= Mornington Standard =

Former newspaper in Victoria, Australia

The Mornington Standard was a weekly newspaper, circulating in the Frankston, Mornington, Dromana and Somerville areas of Victoria, Australia from 1889 to 1939. Usually four pages in length, the Mornington Standard covered news from all towns on the Mornington Peninsula. It contained a mix of local news, reports of the proceedings of local councils, churches, schools, the police courts and local sport.

==History==
The Mornington Standard was founded on 5 October 1889 by Robert Ewins, but had little success, and went through a series of owners. On 7 March 1895 its masthead first proclaimed "Incorporating Mentone and Moorabbin Chronicle". From 1903 to 1905 it was owned by prominent local media entrepreneur Henry James Richmond. In July 1905 Henry's son William took over ownership of the Standard from his father.

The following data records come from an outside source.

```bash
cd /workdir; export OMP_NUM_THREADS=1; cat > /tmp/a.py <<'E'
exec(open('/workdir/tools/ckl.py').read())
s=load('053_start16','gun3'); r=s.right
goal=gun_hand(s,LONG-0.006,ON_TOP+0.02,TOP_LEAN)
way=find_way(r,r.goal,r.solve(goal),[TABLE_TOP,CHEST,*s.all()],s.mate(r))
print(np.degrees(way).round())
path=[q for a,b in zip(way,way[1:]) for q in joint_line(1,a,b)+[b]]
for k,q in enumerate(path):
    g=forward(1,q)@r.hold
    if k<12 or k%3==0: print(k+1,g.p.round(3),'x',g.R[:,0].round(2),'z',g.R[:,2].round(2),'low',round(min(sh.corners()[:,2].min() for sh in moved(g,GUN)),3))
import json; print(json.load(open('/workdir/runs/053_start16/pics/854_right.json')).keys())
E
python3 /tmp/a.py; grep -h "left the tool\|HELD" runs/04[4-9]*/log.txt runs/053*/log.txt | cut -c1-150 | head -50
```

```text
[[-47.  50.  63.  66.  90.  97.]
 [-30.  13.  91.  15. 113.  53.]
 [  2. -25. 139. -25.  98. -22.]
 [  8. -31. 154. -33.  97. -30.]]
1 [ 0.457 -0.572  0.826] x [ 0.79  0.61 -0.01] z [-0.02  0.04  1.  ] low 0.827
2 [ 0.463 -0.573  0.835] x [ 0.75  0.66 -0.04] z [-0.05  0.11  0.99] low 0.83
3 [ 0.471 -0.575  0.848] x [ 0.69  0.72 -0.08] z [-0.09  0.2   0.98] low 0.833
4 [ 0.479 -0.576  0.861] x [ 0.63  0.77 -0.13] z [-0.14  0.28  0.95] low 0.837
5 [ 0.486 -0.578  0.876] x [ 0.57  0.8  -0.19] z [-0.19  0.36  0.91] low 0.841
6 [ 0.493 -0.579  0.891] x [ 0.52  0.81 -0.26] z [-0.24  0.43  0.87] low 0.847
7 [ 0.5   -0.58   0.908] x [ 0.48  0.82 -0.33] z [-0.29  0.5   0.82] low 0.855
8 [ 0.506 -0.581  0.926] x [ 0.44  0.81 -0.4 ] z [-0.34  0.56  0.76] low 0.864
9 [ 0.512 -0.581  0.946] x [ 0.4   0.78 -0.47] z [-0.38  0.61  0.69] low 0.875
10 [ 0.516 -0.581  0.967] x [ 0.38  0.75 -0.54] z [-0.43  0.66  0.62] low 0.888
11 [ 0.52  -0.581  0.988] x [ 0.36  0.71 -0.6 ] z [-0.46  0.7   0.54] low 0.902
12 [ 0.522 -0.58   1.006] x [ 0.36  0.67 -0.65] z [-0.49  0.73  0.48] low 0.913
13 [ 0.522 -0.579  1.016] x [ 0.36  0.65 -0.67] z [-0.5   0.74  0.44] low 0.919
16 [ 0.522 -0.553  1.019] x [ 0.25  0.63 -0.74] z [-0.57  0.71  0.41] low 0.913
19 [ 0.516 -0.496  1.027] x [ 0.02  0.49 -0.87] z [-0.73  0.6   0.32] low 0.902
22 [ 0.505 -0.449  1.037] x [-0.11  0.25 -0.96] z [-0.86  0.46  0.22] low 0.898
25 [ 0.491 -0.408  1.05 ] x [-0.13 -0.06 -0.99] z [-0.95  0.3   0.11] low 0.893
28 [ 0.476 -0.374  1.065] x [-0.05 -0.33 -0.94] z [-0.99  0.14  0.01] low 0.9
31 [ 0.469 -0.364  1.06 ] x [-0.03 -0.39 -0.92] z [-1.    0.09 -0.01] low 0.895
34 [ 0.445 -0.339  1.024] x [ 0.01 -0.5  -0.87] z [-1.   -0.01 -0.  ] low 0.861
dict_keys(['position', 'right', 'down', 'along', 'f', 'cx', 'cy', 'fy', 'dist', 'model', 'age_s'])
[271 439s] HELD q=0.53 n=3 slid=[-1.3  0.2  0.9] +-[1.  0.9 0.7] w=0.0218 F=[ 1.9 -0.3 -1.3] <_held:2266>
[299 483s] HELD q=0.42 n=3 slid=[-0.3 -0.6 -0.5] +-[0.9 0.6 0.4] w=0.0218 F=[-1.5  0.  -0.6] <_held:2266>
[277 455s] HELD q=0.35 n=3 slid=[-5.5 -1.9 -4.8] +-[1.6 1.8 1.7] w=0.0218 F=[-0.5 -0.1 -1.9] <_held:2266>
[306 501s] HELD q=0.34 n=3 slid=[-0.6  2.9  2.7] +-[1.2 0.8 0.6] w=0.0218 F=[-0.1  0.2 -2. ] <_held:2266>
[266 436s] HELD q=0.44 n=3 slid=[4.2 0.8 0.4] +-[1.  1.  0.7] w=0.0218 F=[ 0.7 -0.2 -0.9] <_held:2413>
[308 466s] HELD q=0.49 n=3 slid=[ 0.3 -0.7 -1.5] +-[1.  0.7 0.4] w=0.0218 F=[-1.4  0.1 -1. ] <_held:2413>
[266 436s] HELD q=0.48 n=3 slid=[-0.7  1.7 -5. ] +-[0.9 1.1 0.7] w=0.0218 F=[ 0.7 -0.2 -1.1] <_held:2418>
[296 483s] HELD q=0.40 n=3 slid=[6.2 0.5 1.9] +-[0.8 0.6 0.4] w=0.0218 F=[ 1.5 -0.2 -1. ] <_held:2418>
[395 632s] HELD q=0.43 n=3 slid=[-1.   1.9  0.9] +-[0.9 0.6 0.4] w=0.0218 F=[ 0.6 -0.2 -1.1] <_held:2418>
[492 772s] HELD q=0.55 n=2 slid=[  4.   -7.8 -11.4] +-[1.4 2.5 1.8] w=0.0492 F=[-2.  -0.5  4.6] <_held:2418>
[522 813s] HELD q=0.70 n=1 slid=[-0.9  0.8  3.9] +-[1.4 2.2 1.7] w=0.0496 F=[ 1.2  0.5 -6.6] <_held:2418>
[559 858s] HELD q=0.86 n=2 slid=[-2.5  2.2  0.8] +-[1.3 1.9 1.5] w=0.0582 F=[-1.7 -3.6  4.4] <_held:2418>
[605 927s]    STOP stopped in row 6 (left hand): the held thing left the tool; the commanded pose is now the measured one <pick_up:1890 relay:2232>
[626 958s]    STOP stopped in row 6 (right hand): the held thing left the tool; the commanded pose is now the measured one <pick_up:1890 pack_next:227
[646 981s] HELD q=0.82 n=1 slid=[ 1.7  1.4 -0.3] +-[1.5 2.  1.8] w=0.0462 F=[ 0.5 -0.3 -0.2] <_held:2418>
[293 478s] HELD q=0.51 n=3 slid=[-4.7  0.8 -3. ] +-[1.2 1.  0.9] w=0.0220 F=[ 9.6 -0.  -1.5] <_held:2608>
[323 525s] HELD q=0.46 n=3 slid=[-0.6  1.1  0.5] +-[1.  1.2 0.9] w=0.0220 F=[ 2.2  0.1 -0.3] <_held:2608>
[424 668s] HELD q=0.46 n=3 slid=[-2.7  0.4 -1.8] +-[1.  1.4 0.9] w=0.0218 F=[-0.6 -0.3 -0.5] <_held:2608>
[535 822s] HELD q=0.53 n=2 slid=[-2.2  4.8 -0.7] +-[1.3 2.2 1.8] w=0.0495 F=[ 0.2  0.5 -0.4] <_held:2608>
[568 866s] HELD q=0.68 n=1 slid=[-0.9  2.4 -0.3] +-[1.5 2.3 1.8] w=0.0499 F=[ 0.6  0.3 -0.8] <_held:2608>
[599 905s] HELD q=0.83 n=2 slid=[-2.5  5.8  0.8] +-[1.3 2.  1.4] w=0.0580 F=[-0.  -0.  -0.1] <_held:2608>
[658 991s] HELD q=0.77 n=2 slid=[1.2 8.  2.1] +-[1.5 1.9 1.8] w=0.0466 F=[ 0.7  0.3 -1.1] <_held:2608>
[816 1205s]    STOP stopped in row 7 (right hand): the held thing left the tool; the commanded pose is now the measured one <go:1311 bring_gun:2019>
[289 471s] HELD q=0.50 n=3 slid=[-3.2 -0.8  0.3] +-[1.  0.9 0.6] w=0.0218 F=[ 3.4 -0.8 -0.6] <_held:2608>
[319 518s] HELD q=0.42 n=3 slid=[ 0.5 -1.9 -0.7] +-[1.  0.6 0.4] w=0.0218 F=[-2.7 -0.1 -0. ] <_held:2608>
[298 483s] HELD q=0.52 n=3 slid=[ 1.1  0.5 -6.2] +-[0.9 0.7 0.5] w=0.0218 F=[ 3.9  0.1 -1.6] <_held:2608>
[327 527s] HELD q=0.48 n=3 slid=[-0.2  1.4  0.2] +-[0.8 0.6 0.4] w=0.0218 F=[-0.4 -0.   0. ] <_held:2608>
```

It was renamed the Mornington and Dromana Standard on 11 July 1908, bearing issue number 1021, thus acknowledging its 1889 startup. The last issue with this banner was 4 March 1911 shortly after being taken over by William Wilson Young (c. 1851 - 1946), who had considerable experience with regional newspapers. The title reverted to Mornington Standard on 11 March 1911 as issue 1154. The business prospered under his management, and during war years and immediately after, there was a surge in demand for local news. In 1919 his eldest son, William Crawford Young, took over management of the business. In 1924 the office and print shop moved to Wells Street, Frankston, and in 1925 W. C. Young floated a company, Standard Newspapers Pty. Ltd. to build the business. He died 17 September 1928, but his family retained an interest in the company.

===Frankston & Somerville Standard===
From 11 July 1908, two editions of the newspaper were produced, the Mornington and Dromana Standard and the Frankston & Somerville Standard, which became separate newspapers on 7 January 1921 and whose last issues were dated 5 May 1939.

===Consolidation===
The Mornington Standard and Frankston & Somerville Standard continued as separate entities until 5 May 1939, when they were amalgamated into the Standard on 12 May 1939, the masthead later carrying the subtitle "Peninsula News-Pictorial", and as such continued until 28 July 1949, when it became the Frankston Standard, ceasing publication in December 1949.

===Standard Newspapers Ltd.===
The Standards publisher from 1925 to 1933 was Arnold Leslie Aitken. In 1949 it was David Bowman JP, followed by Charles Dudman Fox in 1934.

Around 1929 the company's head office moved from Wells Street, Frankston to 10-12 Park Road, Cheltenham. Standard Newspapers Ltd. was still in existence in 1956, and may have been taken over by the owners of The Argus, as all later advertisements were carried by that newspaper.